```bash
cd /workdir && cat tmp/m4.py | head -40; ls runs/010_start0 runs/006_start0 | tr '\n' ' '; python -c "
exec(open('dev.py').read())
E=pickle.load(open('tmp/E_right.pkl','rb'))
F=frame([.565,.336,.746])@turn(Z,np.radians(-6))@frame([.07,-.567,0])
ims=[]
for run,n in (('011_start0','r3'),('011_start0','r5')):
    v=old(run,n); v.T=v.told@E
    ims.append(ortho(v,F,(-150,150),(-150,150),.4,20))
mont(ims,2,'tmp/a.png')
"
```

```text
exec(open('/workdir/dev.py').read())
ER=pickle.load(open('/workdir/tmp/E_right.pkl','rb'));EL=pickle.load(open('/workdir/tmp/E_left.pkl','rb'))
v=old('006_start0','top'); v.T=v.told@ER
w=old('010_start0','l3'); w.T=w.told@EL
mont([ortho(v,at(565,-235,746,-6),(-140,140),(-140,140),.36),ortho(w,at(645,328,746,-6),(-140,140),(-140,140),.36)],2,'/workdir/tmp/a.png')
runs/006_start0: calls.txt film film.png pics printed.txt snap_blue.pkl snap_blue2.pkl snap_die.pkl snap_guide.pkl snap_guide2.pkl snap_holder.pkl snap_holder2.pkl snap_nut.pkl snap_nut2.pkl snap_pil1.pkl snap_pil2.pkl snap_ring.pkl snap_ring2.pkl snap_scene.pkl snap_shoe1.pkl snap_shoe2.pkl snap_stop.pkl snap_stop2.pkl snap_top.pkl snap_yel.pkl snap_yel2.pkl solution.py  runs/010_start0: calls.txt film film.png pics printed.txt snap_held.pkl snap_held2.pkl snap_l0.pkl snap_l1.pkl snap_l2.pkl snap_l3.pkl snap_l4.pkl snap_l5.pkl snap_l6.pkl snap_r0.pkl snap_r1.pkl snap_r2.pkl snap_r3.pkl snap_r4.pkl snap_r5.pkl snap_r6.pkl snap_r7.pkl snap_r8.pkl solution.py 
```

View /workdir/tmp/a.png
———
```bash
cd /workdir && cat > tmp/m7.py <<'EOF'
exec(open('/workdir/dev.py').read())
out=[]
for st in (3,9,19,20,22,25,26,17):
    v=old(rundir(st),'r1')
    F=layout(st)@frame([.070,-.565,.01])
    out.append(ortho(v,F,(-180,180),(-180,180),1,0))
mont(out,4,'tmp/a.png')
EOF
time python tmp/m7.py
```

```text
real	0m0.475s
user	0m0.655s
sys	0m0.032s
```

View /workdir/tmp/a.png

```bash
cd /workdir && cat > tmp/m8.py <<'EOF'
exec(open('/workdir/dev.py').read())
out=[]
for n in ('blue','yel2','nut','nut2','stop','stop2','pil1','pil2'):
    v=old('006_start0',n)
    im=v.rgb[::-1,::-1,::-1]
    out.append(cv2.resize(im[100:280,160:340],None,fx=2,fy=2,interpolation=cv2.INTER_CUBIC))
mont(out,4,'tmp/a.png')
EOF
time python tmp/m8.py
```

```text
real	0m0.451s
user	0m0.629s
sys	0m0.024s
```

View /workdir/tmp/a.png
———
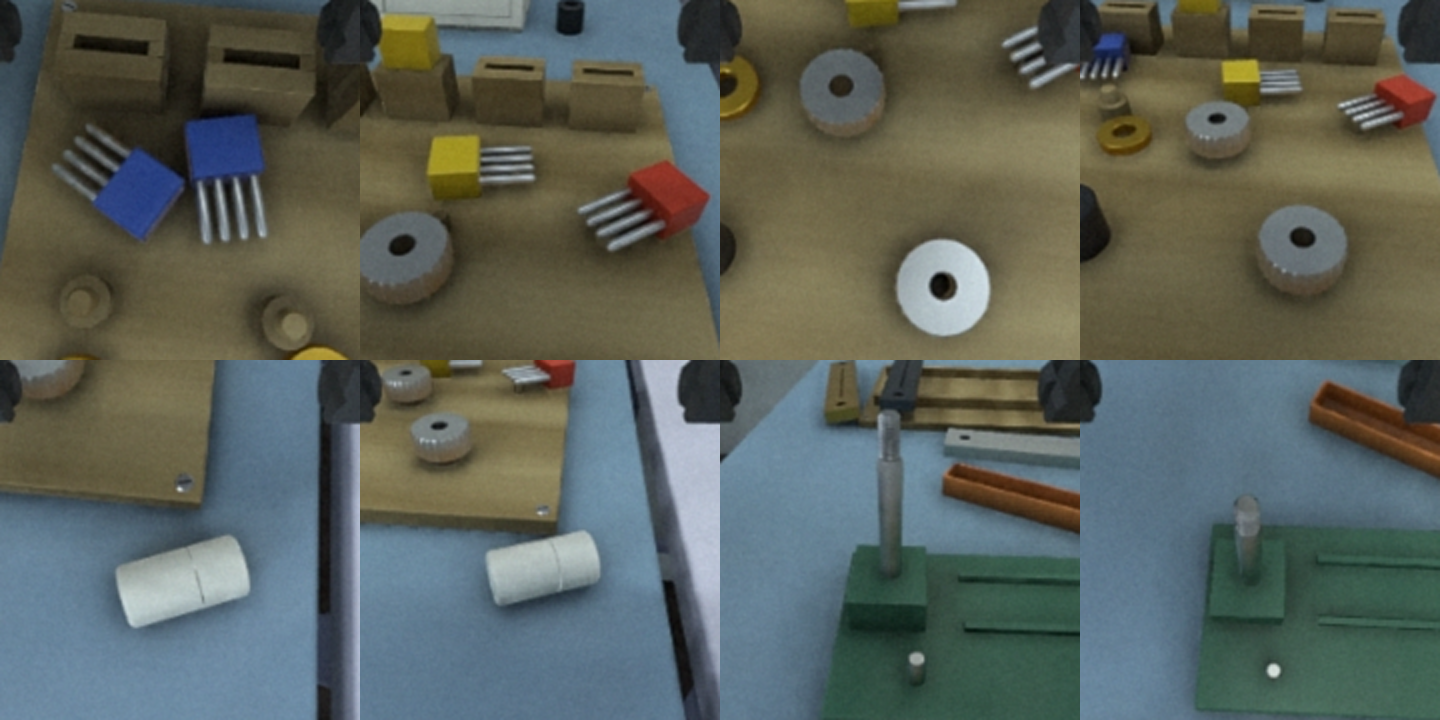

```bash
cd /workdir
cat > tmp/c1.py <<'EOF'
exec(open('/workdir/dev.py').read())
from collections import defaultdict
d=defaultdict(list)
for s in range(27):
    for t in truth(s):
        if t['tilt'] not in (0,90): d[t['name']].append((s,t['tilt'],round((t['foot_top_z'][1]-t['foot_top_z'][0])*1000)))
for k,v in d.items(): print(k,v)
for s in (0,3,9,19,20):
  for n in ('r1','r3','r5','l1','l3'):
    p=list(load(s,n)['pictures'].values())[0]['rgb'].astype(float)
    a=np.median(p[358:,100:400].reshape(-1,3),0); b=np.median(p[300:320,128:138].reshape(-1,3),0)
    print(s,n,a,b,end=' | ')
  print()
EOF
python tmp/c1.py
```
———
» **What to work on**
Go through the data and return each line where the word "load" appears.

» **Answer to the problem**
E=pickle.load(open('tmp/E_right.pkl','rb'))
ER=pickle.load(open('/workdir/tmp/E_right.pkl','rb'));EL=pickle.load(open('/workdir/tmp/E_left.pkl','rb'))
    p=list(load(s,n)['pictures'].values())[0]['rgb'].astype(float)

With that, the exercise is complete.